Esta apresentação histórica é chamada pelos fãs do Hemisfério Norte de “The Last Show”, o que não passa de uma incoerência transformada em licença-poética-imperialista por não se tratar do verdadeiro ÚLTIMO show do grupo. 

Como sabemos, este aconteceu em terras brasileiras, na inóspita Paulínia, cidade que por um breve período mais de uma década atrás tentou se tornar um polo cultural brasileiro, com incentivo ao cinema e à música. Mas falo deste show mais para frente. 
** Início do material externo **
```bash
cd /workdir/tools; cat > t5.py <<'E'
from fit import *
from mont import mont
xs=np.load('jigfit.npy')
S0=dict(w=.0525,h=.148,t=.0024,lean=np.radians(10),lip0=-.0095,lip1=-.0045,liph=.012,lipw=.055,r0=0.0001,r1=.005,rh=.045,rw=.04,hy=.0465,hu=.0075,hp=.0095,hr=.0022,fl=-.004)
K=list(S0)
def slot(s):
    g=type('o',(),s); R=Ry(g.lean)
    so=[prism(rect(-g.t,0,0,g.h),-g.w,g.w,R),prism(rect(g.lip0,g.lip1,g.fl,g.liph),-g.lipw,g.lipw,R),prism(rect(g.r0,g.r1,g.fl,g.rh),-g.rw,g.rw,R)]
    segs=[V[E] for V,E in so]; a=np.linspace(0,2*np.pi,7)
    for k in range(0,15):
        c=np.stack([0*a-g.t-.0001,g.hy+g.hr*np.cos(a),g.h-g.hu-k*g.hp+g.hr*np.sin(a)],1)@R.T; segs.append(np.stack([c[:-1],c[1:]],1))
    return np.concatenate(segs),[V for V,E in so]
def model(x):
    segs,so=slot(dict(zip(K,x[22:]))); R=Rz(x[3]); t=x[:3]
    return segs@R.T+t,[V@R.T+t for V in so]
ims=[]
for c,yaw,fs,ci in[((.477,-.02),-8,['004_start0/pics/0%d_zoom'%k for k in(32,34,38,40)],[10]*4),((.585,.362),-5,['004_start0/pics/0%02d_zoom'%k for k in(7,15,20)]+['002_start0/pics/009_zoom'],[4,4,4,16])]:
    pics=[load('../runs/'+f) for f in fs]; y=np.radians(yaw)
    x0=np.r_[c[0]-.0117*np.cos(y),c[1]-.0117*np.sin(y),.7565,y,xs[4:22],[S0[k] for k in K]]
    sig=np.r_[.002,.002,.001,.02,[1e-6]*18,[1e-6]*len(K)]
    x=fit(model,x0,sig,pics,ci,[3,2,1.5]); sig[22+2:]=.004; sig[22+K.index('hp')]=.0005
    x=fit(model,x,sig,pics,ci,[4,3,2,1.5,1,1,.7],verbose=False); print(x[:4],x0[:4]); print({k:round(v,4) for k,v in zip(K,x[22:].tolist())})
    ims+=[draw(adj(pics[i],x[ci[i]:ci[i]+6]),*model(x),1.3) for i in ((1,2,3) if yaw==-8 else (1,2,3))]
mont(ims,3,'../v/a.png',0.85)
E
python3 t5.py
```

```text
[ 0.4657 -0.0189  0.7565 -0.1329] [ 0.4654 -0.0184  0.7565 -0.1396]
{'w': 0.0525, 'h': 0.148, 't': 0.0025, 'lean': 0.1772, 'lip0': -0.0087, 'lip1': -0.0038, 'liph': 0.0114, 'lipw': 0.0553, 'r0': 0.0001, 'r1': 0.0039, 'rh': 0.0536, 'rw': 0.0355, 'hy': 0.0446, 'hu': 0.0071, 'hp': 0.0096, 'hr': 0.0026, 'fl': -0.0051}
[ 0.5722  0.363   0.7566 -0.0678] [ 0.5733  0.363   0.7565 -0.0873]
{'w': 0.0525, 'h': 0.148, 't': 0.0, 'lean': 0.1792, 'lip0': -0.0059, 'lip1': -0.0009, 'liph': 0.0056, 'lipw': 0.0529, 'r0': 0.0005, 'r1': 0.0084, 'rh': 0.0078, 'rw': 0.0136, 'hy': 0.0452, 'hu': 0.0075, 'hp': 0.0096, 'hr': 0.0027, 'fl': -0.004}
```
“Live in Brooklyn, Ny” é uma lembrança de um tempo que não existe mais, infelizmente, de uma banda que rompia com estéticas enquanto transformava ruído em poesia. Sonic Youth criava uma parede de som reverberante amparada por letras espertas, semidadaístas e existencialistas. Os Youth faziam a gente questionar, constantemente, qualquer status quo, principalmente os musicais. 

Sim, uma doideira. 

O registro deste show no Brooklyn, é claro, tem um sabor especial por ser um “jogo em casa” da banda, diante de um público quente, ao anoitecer. 

Seria como se Lionel Messi fizesse um jogo de despedida em pleno Camp Nou, estádio do Barcelona, mas depois decidisse jogar mais algumas partidas em outro continente, saca? 

O setlist do show, com 17 músicas, várias delas havia muito tempo não tocadas pelo grupo, foi bolado pelo baterista Steve Shelley como uma espécie de provocação com o restante do grupo. E foi incendiário – a gravação mostra como a banda ainda tinha lenha pra queimar. 

E ainda tem… Será? 

Já circularam rumores de uma possível reunião do grupo. Ouvi um que parecia quentíssimo, mas a história esfriou mais uma vez com os anúncios de planos de cada um dos integrantes. 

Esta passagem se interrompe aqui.